Partant de ce principe, je suis alors fondé à dire que selon ma grille de lecture les revendications premières du mouvement des gilets jaunes ainsi que la forme de l’action menée s’inscrivent dans une vision de droite de la société. Les principales revendications, à savoir une baisse des taxes afin de regagner du pouvoir d’achat, ne sauraient être rangées au côté d’une volonté d’émancipation globale et de renversement de l’ordre établi. Si le mouvement des gilets jaunes a sans conteste recrée du lien et redonné de la force à des personnes se sentant légitimement oubliées et méprisées par la caste au pouvoir, il me semble que les revendications premières de gain de pouvoir d’achat s’inscrivent bien plus dans une démarche individuelle que collective. Il n’y a pas de honte à être tenant de la droite populaire, c’est un courant qui existe depuis des décennies dans notre pays mais il est dommageable de ne pas comprendre cette analyse – ou ne pas vouloir la comprendre. Daniel Schneidermann a d’ailleurs très bien résumé la chose en expliquant que ce qui permettait de classer ce mouvement à droite n’était pas tant les débordements racistes qui l’ont émaillé mais bien plus le positionnement initial qui ne demandait pas une augmentation des salaires mais une baisse des taxes. La forme et la méthode employées rejoignent d’ailleurs cet état de fait en cela que bloquer les routes un samedi pénalisent bien plus les personnes en loisirs que celle allant travailler – à l’inverse d’une pareille mobilisation en semaine.
Sortir du simplisme
La principale réussite des gilets jaunes n’est pas tant, selon moi, le nombre de points de blocages ou la quantité de personnes mobilisées mais bien plus surement le fait qu’ils soient parvenus à créer un clivage presque étanche. En somme il s’agit de se positionner pour ou contre les gilets jaunes sans avoir aucune nuance. La position de Philippe Poutou le résume d’ailleurs assez bien : assez critique du mouvement avant que celui-ci ait lieu, il a tweeté que celui-ci était une réussite qu’il fallait désormais amplifier par le mouvement social en passant sous silence les diverses critiques qui peuvent lui être faites. Il me semble que si, à gauche, nous avons pour ambition de ne pas se fourvoyer face au mouvement que constitue les gilets jaunes, il est urgent de sortir de ce simplisme abêtissant et de ce manichéisme abruti.
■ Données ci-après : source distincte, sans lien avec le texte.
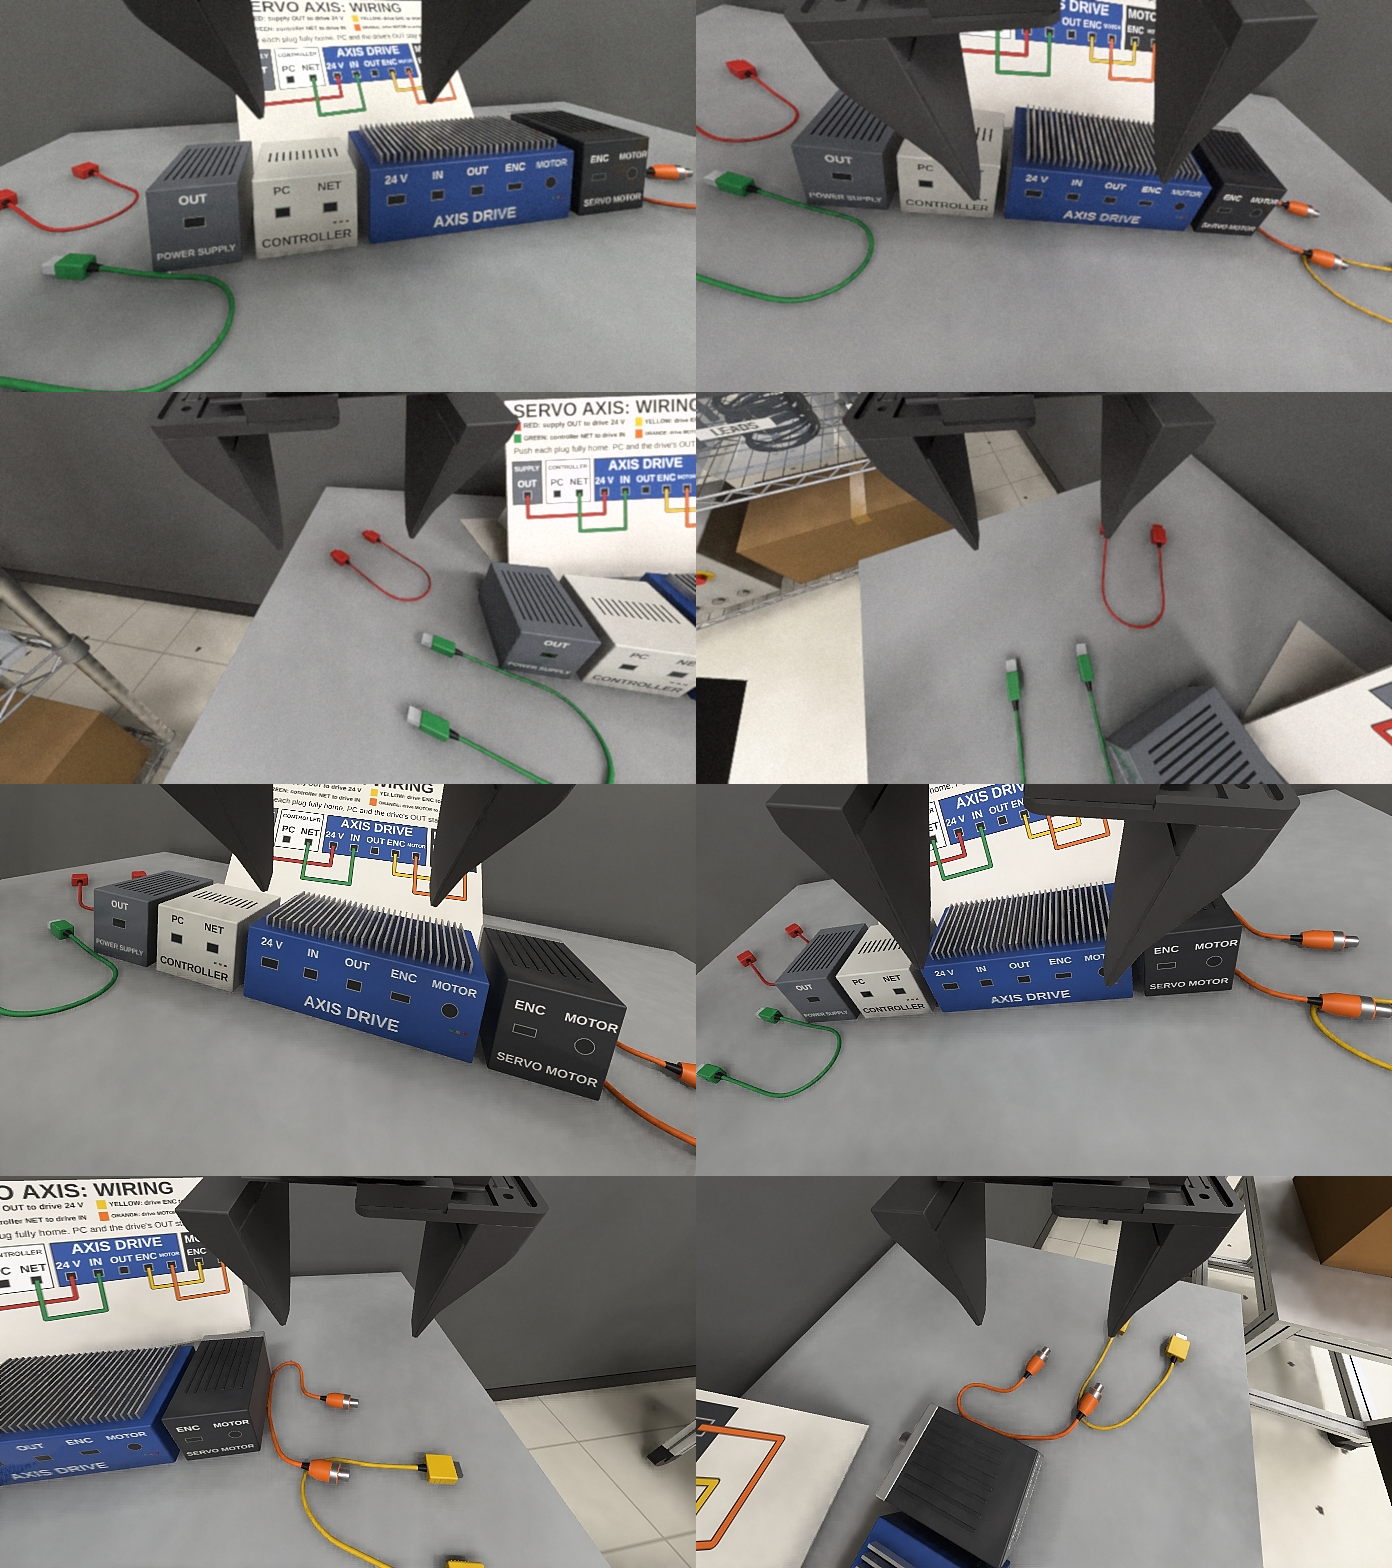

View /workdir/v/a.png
Les gilets jaunes sont parvenus à effectuer une mobilisation de grande ampleur, portée par une colère et une désespérance grande dans le pays. Pour que cette mobilisation ne soit pas qu’un coup d’épée dans l’eau je suis d’avis, comme Olivier Besancenot, que le mouvement social doit rattraper la balle au bond. Ceci ne signifie pas de minimiser voire de dissimuler les critiques qui peuvent être faites au mouvement – comme par exemple sa philosophie originelle qui est anti-taxes et non pas porteuse d’un idéal d’émancipation globale – mais bien plus de les assumer franchement pour dépasser les impasses qui pourraient poindre, dans une logique finalement très dialectique. Je crois effectivement que pour faire plier la caste au pouvoir il faut la taper là où cela lui fait mal, c’est-à-dire au porte-monnaie. Seuls un blocage et une grève illimités peuvent permettre la victoire. A ce titre, il sera très intéressant de voir comment les médias dominants traiteront un tel mouvement social s’il venait à voir le jour. Il y a fort à parier qu’il soit beaucoup moins mélioratif que celui accordé aux gilets jaunes. Dis-moi comment on te traite…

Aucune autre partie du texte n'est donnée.